Raspberry Coconut Squares
10 ingredients
14 steps
Ingredients
- 15 Graham crackers (roughly 5- by 2 1/2-inches)
- 1 stick (1/2 cup) cold margarine or unsalted butter
- 1 1/2 cups all-purpose flour
- 1 cup sugar
- 2 large eggs
- one 12-ounce jar seedless raspberry jam (about 1 cup)
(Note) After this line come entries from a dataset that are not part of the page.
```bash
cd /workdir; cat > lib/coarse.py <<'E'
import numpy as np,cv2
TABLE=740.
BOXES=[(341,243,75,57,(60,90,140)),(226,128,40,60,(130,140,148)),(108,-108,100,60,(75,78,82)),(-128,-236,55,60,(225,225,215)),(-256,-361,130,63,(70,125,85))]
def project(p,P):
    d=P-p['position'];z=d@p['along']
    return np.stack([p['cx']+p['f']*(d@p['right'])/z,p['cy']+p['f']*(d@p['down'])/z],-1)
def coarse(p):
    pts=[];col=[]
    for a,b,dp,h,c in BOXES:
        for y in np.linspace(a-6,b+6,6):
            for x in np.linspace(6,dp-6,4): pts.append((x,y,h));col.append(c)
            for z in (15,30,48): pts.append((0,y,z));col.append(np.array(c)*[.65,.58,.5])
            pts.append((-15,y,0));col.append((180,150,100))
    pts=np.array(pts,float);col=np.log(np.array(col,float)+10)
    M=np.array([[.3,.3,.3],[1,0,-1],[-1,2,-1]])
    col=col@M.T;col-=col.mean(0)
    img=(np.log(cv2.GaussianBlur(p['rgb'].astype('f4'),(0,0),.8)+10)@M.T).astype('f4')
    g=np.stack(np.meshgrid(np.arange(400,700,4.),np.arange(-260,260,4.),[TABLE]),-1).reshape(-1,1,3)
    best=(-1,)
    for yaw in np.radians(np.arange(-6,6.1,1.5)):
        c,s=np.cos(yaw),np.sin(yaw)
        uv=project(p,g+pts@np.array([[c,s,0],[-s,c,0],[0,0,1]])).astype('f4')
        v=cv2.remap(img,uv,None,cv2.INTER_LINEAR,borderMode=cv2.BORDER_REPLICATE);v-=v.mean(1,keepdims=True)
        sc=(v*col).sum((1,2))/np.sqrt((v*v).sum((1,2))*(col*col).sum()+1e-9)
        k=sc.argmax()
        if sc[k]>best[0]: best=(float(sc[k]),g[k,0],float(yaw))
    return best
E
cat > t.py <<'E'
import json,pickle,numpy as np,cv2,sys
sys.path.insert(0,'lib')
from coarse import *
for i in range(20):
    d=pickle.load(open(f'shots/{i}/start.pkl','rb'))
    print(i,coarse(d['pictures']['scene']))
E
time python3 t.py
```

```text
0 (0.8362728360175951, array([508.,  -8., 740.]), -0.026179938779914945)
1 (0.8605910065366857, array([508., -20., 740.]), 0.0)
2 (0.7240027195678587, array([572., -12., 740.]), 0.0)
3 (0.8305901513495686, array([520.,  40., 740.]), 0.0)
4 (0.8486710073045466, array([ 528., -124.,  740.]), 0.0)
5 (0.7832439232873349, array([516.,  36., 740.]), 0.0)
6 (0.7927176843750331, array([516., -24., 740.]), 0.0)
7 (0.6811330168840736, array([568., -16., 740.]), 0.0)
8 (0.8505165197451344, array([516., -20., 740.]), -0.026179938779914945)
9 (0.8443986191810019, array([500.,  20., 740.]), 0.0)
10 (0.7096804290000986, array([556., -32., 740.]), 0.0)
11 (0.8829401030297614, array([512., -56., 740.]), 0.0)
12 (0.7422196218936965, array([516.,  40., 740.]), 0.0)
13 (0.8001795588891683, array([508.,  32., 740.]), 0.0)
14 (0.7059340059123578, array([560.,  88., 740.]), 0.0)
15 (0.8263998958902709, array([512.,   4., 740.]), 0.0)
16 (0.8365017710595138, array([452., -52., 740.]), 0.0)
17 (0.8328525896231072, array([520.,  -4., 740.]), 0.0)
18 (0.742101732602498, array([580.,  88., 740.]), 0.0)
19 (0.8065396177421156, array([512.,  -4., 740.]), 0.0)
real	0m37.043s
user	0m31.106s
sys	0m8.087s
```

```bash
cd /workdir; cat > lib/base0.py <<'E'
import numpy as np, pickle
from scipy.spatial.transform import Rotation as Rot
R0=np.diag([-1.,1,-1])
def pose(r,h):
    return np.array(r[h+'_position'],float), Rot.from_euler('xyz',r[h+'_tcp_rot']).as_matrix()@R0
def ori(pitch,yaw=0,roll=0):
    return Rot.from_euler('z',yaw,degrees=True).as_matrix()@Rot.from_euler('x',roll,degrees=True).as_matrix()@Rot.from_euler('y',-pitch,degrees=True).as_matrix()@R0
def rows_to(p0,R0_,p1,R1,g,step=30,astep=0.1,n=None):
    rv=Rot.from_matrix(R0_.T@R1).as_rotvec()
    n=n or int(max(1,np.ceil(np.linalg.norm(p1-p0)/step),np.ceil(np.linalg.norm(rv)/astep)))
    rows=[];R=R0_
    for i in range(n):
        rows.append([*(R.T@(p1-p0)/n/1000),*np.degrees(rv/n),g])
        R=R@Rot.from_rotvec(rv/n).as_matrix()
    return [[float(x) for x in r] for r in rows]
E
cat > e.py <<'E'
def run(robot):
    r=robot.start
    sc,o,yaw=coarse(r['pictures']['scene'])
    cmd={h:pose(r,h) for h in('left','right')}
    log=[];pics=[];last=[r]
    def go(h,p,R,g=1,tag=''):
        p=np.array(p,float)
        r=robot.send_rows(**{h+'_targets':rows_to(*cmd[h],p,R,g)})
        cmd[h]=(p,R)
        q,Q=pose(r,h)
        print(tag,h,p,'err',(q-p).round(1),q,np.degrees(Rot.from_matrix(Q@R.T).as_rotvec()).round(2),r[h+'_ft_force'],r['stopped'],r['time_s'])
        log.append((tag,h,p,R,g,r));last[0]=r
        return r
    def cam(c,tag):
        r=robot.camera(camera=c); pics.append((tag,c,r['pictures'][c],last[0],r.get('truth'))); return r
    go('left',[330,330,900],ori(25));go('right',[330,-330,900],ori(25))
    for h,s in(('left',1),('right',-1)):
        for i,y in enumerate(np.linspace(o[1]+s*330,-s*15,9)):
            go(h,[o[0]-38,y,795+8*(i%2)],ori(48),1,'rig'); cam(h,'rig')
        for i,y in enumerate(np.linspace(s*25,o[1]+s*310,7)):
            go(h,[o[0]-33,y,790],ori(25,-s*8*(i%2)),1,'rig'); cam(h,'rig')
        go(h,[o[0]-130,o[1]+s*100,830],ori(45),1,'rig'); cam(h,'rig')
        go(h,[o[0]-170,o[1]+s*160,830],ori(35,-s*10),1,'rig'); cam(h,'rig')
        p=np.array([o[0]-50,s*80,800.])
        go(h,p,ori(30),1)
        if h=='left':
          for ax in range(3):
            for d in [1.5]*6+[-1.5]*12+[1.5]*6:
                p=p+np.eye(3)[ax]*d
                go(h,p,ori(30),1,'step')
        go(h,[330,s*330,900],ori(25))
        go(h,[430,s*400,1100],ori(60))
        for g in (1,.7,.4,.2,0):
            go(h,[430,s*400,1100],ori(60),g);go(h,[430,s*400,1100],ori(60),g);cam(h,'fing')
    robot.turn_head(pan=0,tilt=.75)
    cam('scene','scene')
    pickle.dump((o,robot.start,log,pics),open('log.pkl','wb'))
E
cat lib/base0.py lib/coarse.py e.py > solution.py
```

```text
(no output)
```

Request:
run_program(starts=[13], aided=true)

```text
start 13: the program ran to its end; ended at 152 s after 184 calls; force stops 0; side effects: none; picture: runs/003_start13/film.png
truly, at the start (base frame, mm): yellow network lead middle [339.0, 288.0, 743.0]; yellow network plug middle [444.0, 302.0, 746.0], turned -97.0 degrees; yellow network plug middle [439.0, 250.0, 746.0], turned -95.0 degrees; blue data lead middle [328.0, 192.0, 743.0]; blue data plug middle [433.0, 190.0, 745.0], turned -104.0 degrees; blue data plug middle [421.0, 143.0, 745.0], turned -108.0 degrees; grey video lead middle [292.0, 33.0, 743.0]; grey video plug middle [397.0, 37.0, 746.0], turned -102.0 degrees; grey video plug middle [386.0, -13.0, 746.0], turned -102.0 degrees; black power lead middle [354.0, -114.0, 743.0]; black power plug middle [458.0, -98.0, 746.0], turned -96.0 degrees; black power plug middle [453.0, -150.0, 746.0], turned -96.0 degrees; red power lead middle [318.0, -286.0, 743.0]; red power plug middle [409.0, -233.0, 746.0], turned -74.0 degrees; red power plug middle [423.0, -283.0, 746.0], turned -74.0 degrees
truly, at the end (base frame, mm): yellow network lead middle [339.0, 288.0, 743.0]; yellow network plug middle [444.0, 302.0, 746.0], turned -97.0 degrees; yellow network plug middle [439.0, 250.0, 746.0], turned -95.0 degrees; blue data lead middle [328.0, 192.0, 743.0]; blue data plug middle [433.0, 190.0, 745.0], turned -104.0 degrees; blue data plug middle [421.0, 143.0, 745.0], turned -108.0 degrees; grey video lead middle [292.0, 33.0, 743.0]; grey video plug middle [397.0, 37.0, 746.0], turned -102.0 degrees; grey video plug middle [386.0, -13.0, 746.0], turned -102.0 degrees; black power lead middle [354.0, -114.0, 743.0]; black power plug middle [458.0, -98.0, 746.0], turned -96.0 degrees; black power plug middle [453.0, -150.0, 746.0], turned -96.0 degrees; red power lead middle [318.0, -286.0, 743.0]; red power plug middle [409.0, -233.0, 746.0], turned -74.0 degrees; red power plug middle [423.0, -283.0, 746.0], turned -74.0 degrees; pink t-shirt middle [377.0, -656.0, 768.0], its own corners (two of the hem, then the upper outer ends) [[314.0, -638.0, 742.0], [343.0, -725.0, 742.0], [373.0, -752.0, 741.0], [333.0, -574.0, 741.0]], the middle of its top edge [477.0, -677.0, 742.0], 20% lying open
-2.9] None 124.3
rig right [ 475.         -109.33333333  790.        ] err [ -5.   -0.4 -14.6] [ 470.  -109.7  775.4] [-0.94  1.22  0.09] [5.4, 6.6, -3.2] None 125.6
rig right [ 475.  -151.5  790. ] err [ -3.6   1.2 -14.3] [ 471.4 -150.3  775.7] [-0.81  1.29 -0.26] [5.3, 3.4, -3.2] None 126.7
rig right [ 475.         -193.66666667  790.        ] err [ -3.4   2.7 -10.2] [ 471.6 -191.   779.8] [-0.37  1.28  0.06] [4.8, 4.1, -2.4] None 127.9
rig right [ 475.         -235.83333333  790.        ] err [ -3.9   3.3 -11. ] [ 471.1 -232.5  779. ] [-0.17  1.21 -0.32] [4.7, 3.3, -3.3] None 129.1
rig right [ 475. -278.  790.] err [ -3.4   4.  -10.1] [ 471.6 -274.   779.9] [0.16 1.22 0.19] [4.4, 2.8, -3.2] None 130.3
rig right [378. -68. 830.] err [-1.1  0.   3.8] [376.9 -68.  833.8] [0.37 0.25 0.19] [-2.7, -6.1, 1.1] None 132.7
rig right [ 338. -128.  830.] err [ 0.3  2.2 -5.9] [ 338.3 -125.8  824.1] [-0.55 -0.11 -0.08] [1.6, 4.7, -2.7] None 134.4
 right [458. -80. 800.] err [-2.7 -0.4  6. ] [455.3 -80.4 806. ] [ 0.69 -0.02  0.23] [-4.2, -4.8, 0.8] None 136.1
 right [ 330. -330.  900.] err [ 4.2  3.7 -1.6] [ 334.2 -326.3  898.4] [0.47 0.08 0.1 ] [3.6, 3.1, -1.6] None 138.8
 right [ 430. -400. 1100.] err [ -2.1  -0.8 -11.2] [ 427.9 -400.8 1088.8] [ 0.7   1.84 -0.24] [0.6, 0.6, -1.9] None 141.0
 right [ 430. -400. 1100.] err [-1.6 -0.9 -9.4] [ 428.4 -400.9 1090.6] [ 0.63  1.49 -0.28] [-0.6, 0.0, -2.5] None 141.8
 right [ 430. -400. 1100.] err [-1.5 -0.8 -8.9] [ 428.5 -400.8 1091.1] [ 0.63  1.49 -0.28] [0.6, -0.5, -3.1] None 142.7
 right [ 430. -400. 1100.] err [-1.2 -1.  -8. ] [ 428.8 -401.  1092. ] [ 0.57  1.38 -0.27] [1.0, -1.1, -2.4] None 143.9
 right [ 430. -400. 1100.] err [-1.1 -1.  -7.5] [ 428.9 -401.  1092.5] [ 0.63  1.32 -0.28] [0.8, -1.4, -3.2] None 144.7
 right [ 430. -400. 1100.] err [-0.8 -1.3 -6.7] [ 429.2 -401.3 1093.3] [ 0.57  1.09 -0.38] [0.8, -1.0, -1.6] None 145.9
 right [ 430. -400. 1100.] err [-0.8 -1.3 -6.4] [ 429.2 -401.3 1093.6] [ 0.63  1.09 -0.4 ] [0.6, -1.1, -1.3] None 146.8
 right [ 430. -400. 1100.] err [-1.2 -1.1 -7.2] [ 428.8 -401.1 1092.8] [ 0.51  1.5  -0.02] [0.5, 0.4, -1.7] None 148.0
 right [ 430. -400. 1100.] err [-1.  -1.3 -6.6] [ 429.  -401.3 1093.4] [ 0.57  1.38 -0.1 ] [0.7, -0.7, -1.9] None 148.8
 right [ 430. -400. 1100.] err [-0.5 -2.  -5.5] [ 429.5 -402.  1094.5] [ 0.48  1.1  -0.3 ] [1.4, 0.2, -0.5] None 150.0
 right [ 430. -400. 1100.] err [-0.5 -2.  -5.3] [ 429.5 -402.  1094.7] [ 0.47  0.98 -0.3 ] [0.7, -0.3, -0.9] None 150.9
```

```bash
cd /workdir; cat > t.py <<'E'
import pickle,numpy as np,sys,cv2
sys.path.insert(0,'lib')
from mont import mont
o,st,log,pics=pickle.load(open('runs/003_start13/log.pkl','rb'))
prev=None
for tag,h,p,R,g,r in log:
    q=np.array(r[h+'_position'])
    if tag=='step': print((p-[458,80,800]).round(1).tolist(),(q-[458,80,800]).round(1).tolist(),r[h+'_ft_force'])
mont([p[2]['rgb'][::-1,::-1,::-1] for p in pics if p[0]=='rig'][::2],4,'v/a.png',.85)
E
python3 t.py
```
- 1 stick (1/2 cup) unsalted butter, softened
- 1 cup sugar
- 2 large eggs
- two 7-ounce packages sweetened flaked coconut (about 4 cups)
Directions
-
1Preheat oven to 350 F. Lightly grease a 17-by 12-inch jelly-roll pan.
-
2In a food processor finely grind graham crackers (you will have about 2 cups crumbs).
-
3Cut margarine or butter into bits.
-
4In a large bowl stir together crumbs, flour, and sugar.
-
5Add margarine or butter with your fingertips blend until mixture resembles coarse meal.
-
6In a bowl lightly beat eggs.
-
7Add eggs to crumb mixture, tossing with a fork to blend, and press evenly onto bottom of pan.
-
8Spread jam evenly over crust.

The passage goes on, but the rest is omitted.